The United States Attorney shall prepare and submit an appropriate order consistent with the foregoing and in accordance with Local Rule 13.

NOTES

[1] IML and Tradex agree that $42,225.00 is presently due and owing to the IRS for federal highway use tax, and further stipulated that that amount may be setoff against the United States' obligation to IML.

[2] Section 6656(a) imposes a penalty, without a reasonable cause, for failure to make a deposit of taxes. To defeat the penalties under this statute there must be a showing that the taxpayer's default was due to reasonable cause and not due to willful neglect. Marvel v. United States, 719 F.2d 1507, 1516 (10th Cir.1983).

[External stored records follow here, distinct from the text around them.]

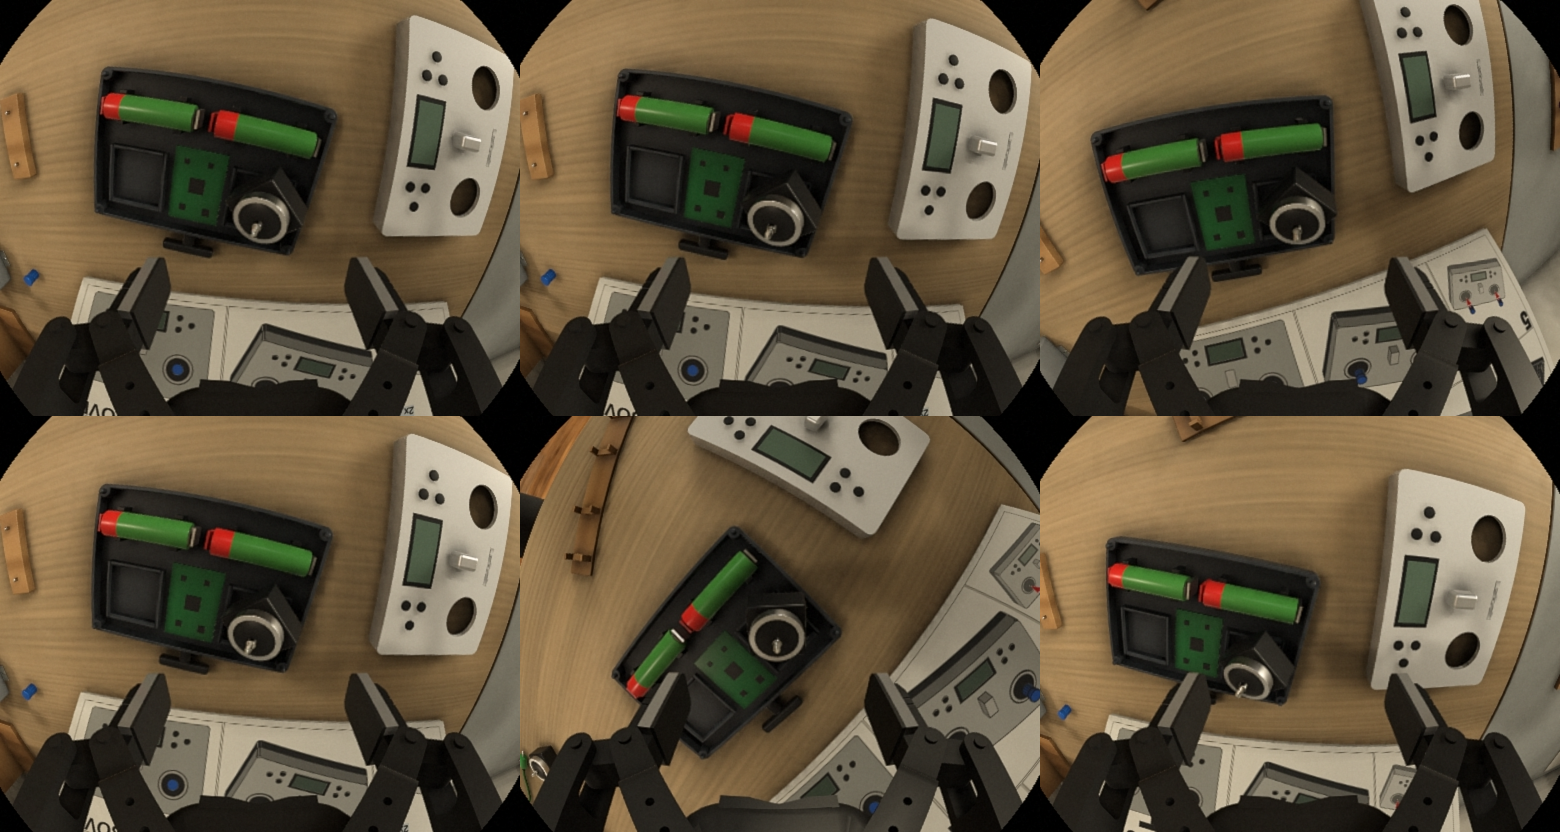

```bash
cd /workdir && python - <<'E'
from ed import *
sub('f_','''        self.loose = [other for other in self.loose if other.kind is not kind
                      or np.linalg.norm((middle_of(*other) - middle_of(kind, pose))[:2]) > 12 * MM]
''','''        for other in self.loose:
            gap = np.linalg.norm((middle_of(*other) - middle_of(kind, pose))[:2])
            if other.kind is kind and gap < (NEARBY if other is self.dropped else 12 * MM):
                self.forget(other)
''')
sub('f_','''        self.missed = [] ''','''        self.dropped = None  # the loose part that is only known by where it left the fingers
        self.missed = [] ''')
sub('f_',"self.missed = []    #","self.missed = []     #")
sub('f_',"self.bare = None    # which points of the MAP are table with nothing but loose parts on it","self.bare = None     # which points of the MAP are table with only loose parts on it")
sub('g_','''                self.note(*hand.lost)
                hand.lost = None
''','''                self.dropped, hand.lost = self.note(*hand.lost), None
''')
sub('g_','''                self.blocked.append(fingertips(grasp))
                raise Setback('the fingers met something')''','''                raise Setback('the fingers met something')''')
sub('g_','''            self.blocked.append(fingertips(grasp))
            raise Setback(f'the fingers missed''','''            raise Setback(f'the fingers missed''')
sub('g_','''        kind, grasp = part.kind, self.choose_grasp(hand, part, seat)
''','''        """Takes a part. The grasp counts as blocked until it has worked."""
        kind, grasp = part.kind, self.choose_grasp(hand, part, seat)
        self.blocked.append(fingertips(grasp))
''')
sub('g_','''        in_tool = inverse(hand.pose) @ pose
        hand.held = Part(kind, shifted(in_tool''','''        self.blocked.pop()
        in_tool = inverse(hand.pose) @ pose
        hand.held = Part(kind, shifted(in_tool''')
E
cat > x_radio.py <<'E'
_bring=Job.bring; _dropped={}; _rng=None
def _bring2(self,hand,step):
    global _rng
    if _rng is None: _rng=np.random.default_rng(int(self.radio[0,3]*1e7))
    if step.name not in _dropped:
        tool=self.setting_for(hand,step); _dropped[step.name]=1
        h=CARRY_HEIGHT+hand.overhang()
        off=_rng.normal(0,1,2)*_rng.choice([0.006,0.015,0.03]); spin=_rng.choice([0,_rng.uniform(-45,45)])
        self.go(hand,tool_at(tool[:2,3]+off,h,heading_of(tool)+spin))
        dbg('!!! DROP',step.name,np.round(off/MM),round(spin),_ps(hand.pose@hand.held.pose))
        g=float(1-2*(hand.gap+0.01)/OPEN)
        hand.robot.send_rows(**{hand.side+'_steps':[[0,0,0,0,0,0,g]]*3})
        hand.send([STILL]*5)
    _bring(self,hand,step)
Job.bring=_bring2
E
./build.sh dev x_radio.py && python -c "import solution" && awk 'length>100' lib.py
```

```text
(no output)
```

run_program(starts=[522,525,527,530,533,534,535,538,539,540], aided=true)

[3] Section 6651(a) provides a uniform general rule as to the additions to tax for failure to file a tax return. Under this rule, a taxpayer may avoid the addition to the tax for delinquent filing by showing that the delinquency was due to reasonable cause. H.R.Rep. No. 1337, 83d Cong., 2d Sess. (1954), reprinted in 1954 U.S. Code Cong. & Admin.News, pp. 4017, 4566; S.Rep. No. 1622, 83d Cong., 2d Sess. (1954), reprinted in 1954 U.S.Code Cong. & Admin. News, p. 5240. Penalties for failure to file returns are mandatory unless failure is due to reasonable cause and not due to willful neglect. Ferrando v. United States, 245 F.2d 582, 587 (9th Cir.1957); Sanders v. Commissioner, 225 F.2d 629, 636-37 (10th Cir.1955), cert. denied 350 U.S. 967, 76 S. Ct. 435, 100 L. Ed. 839 (1956).

[4] Section 6657 provides a specific penalty for giving the IRS a bad check in payment of any tax liability. The penalty does not apply if the taxpayer tendered the check in good faith and with reasonable cause to believe that it would be paid upon presentment. See House Report, supra note 3, at 4567; Senate Report, supra note 3, at 5244.

[5] By agreement of the parties, the factual issues regarding the debtor's possible defenses to these tax penalties shall not be considered and the Court's ruling will be limited to whether or not the United States may setoff prepetition tax penalties against prepetition shipping charges.